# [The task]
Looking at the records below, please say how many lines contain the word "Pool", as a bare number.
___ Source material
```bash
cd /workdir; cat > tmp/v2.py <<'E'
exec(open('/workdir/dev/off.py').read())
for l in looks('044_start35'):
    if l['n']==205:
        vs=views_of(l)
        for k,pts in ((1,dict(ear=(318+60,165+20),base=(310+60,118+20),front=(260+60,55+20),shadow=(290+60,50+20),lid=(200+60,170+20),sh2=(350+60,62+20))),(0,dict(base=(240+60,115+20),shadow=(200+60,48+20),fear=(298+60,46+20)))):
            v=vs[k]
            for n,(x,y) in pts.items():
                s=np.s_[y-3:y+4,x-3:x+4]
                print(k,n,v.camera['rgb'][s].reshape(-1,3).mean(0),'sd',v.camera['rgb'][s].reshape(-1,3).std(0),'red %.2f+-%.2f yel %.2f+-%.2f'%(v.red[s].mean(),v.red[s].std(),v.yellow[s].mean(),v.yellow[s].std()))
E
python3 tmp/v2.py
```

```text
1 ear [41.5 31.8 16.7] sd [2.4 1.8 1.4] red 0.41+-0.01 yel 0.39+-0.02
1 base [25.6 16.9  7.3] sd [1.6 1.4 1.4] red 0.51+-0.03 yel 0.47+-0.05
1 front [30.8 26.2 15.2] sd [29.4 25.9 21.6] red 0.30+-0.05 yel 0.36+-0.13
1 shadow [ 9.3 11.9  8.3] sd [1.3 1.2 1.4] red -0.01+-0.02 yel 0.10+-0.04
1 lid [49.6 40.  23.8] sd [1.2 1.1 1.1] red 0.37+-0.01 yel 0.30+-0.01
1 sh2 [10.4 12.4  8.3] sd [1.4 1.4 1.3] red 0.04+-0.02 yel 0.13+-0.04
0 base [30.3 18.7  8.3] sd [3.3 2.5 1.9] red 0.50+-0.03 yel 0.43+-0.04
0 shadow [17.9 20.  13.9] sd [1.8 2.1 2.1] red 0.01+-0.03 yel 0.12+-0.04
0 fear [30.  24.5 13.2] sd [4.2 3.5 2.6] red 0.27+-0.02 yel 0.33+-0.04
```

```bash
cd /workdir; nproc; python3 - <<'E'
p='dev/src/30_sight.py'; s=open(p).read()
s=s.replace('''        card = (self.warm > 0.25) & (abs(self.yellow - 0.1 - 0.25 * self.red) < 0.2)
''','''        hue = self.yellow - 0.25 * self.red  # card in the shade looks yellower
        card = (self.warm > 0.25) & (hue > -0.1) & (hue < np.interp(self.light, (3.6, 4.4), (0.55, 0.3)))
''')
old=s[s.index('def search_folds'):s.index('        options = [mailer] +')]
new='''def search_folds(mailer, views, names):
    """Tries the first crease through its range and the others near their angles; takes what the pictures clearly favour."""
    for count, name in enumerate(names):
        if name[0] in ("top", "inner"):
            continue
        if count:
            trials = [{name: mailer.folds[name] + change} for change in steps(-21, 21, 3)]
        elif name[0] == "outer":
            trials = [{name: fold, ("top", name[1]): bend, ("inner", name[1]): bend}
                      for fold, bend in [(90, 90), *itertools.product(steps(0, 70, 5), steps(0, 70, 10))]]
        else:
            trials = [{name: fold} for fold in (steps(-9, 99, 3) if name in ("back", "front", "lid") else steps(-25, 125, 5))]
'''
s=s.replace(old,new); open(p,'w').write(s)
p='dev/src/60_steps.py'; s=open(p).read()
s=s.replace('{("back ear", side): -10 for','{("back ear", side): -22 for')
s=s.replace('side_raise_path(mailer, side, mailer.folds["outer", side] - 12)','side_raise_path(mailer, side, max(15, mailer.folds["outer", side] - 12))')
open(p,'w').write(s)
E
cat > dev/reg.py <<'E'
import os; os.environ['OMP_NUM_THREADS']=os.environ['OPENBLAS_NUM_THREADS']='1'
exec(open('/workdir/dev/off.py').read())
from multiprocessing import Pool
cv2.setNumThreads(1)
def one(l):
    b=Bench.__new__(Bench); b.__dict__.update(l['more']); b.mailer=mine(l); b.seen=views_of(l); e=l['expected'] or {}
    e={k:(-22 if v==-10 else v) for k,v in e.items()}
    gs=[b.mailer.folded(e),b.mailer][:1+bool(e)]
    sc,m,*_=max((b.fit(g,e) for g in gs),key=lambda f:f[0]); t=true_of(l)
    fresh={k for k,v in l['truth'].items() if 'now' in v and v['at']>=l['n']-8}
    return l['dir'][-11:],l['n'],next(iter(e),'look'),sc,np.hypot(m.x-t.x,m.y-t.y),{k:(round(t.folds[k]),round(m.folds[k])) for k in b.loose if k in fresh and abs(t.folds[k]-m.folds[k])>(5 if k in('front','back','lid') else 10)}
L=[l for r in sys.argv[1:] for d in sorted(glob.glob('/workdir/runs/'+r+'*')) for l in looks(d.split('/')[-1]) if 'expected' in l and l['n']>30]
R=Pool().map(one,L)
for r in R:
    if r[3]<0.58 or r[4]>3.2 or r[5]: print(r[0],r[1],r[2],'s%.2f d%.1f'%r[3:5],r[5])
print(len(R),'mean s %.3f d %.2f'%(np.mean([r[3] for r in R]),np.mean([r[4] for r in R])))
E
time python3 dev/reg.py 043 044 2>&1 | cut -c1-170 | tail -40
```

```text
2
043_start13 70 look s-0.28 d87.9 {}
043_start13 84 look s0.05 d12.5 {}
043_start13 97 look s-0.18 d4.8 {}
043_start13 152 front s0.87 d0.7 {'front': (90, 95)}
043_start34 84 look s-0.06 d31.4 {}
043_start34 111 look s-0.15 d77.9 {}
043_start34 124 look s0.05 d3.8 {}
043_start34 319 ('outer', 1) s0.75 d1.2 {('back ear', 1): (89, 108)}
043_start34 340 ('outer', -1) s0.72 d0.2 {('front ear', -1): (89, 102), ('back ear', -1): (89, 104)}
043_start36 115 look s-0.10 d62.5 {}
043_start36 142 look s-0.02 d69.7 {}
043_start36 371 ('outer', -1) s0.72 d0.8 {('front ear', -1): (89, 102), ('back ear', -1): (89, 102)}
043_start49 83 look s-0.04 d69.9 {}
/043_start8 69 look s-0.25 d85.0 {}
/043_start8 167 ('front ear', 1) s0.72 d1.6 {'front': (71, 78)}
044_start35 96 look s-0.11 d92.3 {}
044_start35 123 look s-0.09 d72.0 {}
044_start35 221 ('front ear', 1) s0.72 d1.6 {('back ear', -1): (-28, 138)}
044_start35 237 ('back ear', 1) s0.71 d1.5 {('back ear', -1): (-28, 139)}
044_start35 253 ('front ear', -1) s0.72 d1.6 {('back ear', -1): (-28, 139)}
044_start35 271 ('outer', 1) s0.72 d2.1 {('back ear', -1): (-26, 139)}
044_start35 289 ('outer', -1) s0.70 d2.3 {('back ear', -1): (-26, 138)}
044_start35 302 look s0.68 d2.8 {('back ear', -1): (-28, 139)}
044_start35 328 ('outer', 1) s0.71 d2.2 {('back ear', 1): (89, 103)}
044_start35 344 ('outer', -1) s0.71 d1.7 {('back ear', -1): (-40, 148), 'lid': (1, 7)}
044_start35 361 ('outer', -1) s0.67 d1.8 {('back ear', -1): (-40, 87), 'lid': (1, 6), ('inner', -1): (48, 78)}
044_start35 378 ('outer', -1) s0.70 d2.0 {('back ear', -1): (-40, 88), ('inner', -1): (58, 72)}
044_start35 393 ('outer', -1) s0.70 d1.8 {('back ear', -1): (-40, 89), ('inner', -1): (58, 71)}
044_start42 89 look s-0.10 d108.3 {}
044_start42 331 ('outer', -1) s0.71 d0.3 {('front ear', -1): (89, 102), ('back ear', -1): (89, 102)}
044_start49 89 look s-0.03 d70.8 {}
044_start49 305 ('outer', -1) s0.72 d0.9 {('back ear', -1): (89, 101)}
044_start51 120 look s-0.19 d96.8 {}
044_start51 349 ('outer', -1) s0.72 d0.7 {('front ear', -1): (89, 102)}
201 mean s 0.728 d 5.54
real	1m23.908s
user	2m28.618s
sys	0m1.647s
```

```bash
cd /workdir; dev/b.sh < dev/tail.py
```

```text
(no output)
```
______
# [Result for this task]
2